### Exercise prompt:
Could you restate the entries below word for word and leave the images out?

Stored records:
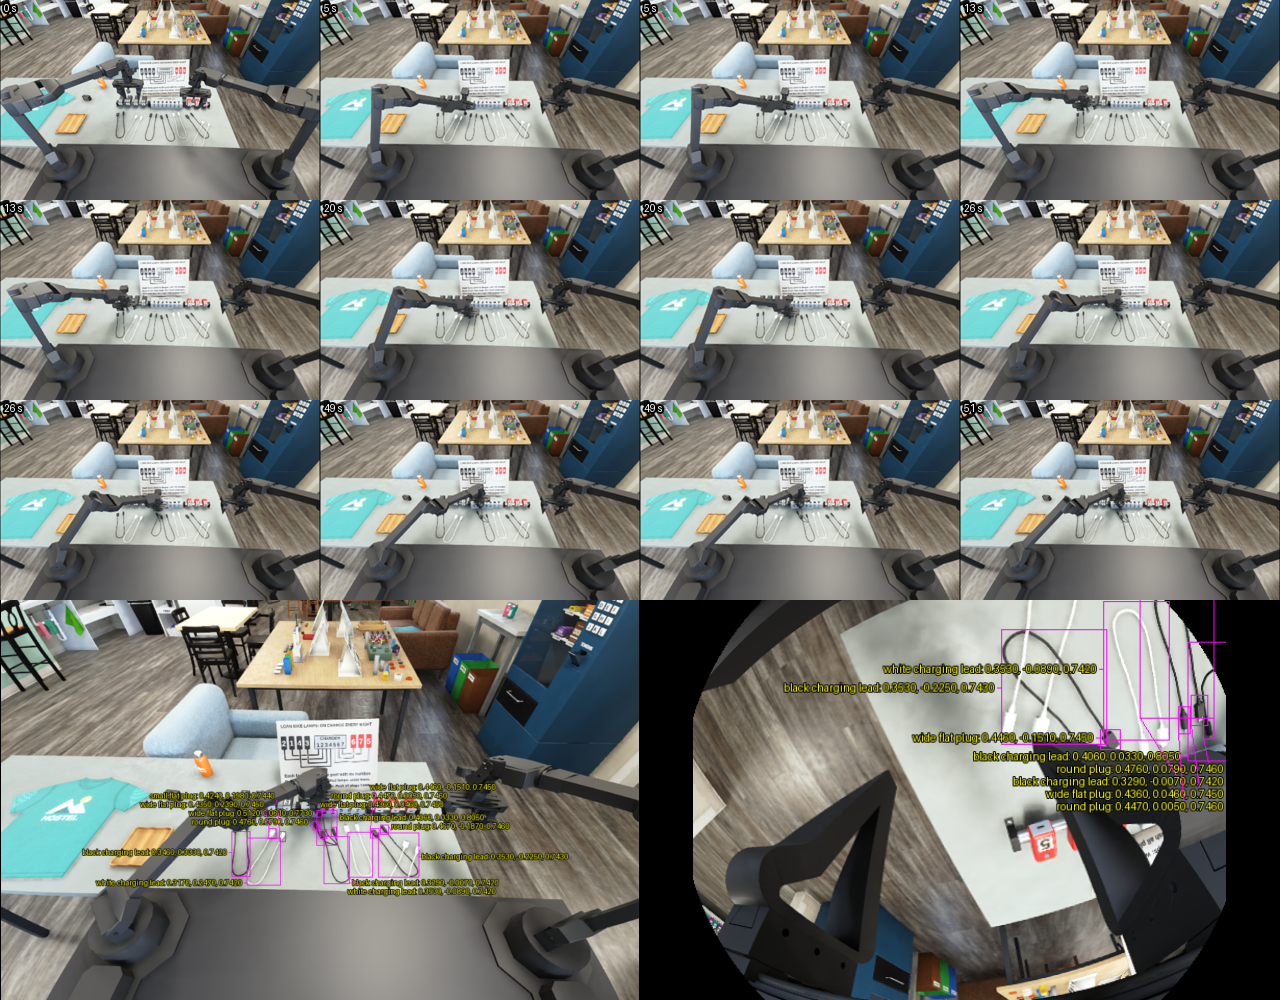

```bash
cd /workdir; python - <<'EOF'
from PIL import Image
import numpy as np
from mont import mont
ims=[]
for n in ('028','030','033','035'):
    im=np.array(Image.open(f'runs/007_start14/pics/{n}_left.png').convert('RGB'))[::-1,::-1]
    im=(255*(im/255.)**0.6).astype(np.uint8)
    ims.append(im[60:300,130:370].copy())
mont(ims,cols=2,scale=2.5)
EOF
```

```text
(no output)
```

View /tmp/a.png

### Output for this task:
```bash
cd /workdir; python - <<'EOF'
from PIL import Image
import numpy as np
from mont import mont
ims=[]
for n in ('028','030','033','035'):
    im=np.array(Image.open(f'runs/007_start14/pics/{n}_left.png').convert('RGB'))[::-1,::-1]
    im=(255*(im/255.)**0.6).astype(np.uint8)
    ims.append(im[60:300,130:370].copy())
mont(ims,cols=2,scale=2.5)
EOF
```

```text
(no output)
```

View /tmp/a.png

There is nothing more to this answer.